Correlation Between Centrifuge and DATA
Can any of the company-specific risk be diversified away by investing in both Centrifuge and DATA at the same time? Although using a correlation coefficient on its own may not help to predict future stock returns, this module helps to understand the diversifiable risk of combining Centrifuge and DATA into the same portfolio, which is an essential part of the fundamental portfolio management process.
By analyzing existing cross correlation between Centrifuge and DATA, you can compare the effects of market volatilities on Centrifuge and DATA and check how they will diversify away market risk if combined in the same portfolio for a given time horizon. You can also utilize pair trading strategies of matching a long position in Centrifuge with a short position of DATA. Check out your portfolio center. Please also check ongoing floating volatility patterns of Centrifuge and DATA.

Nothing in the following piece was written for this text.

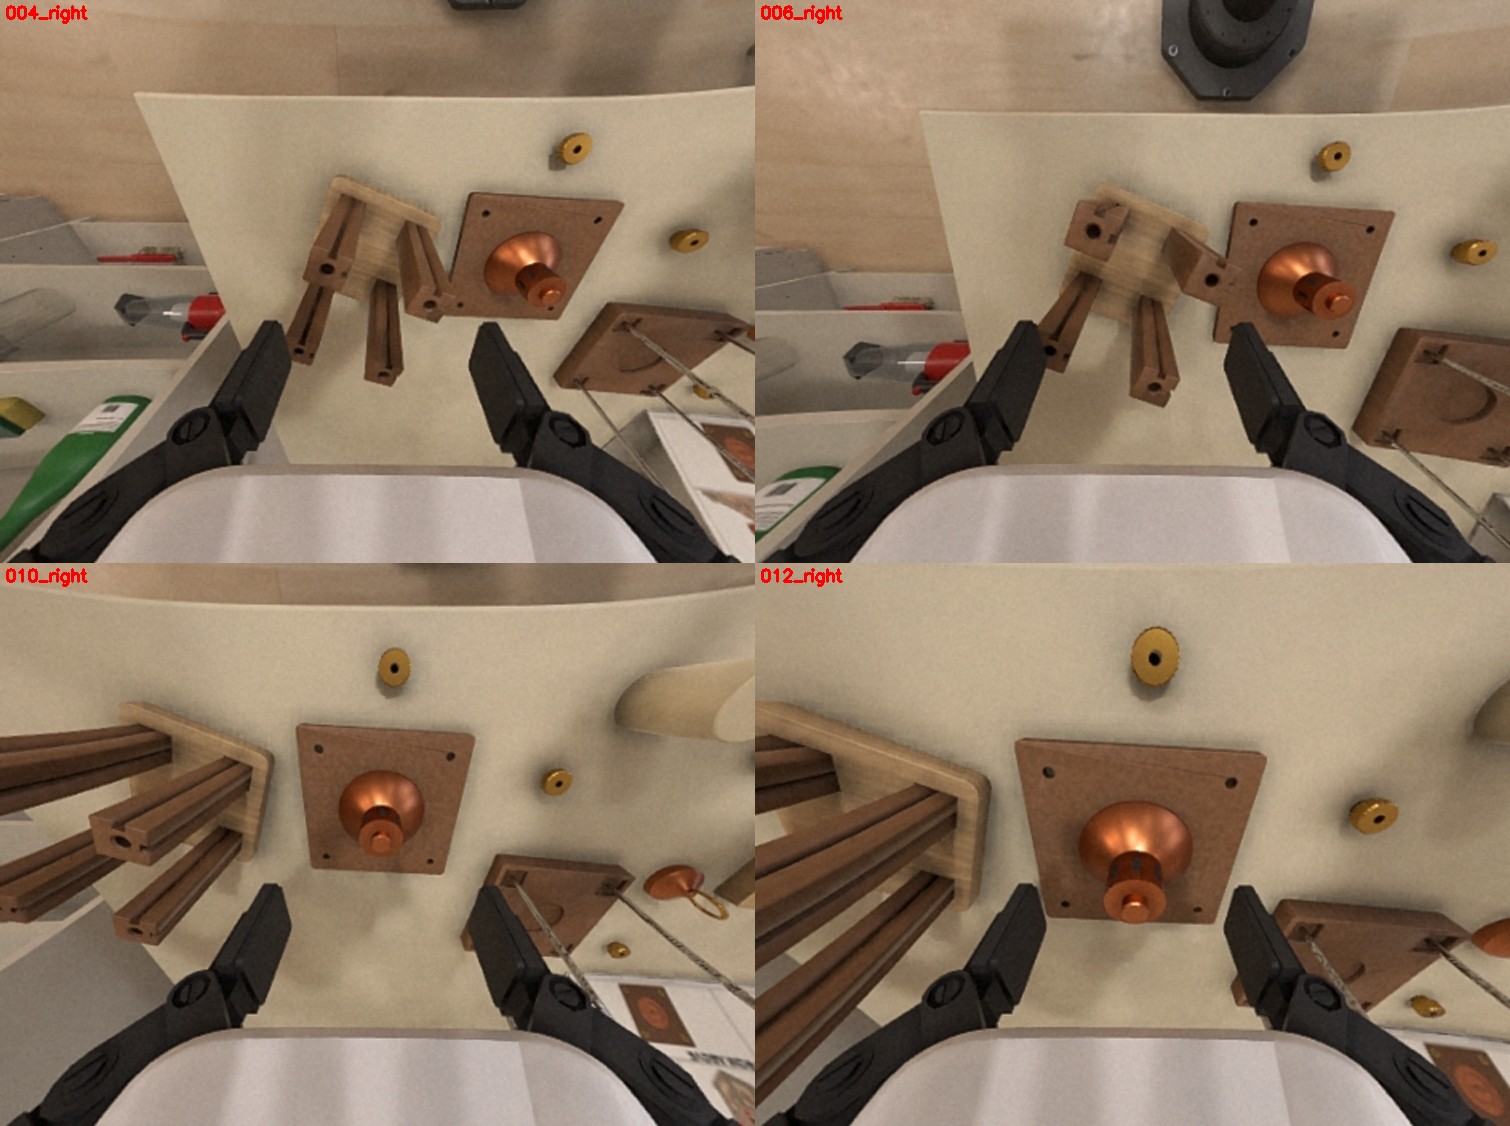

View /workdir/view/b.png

Diversification Opportunities for Centrifuge and DATA
0.87 | Correlation Coefficient |
Very poor diversification
The 3 months correlation between Centrifuge and DATA is 0.87. Overlapping area represents the amount of risk that can be diversified away by holding Centrifuge and DATA in the same portfolio, assuming nothing else is changed. The correlation between historical prices or returns on DATA and Centrifuge is a relative statistical measure of the degree to which these equity instruments tend to move together. The correlation coefficient measures the extent to which returns on Centrifuge are associated (or correlated) with DATA. Values of the correlation coefficient range from -1 to +1, where. The correlation of zero (0) is possible when the price movement of DATA has no effect on the direction of Centrifuge i.e., Centrifuge and DATA go up and down completely randomly.
Pair Corralation between Centrifuge and DATA
Assuming the 90 days trading horizon Centrifuge is expected to generate 1.25 times less return on investment than DATA. In addition to that, Centrifuge is 1.02 times more volatile than DATA. It trades about 0.08 of its total potential returns per unit of risk. DATA is currently generating about 0.1 per unit of volatility. If you would invest 3.81 in DATA on September 1, 2024 and sell it today you would earn a total of 1.17 from holding DATA or generate 30.71% return on investment over 90 days.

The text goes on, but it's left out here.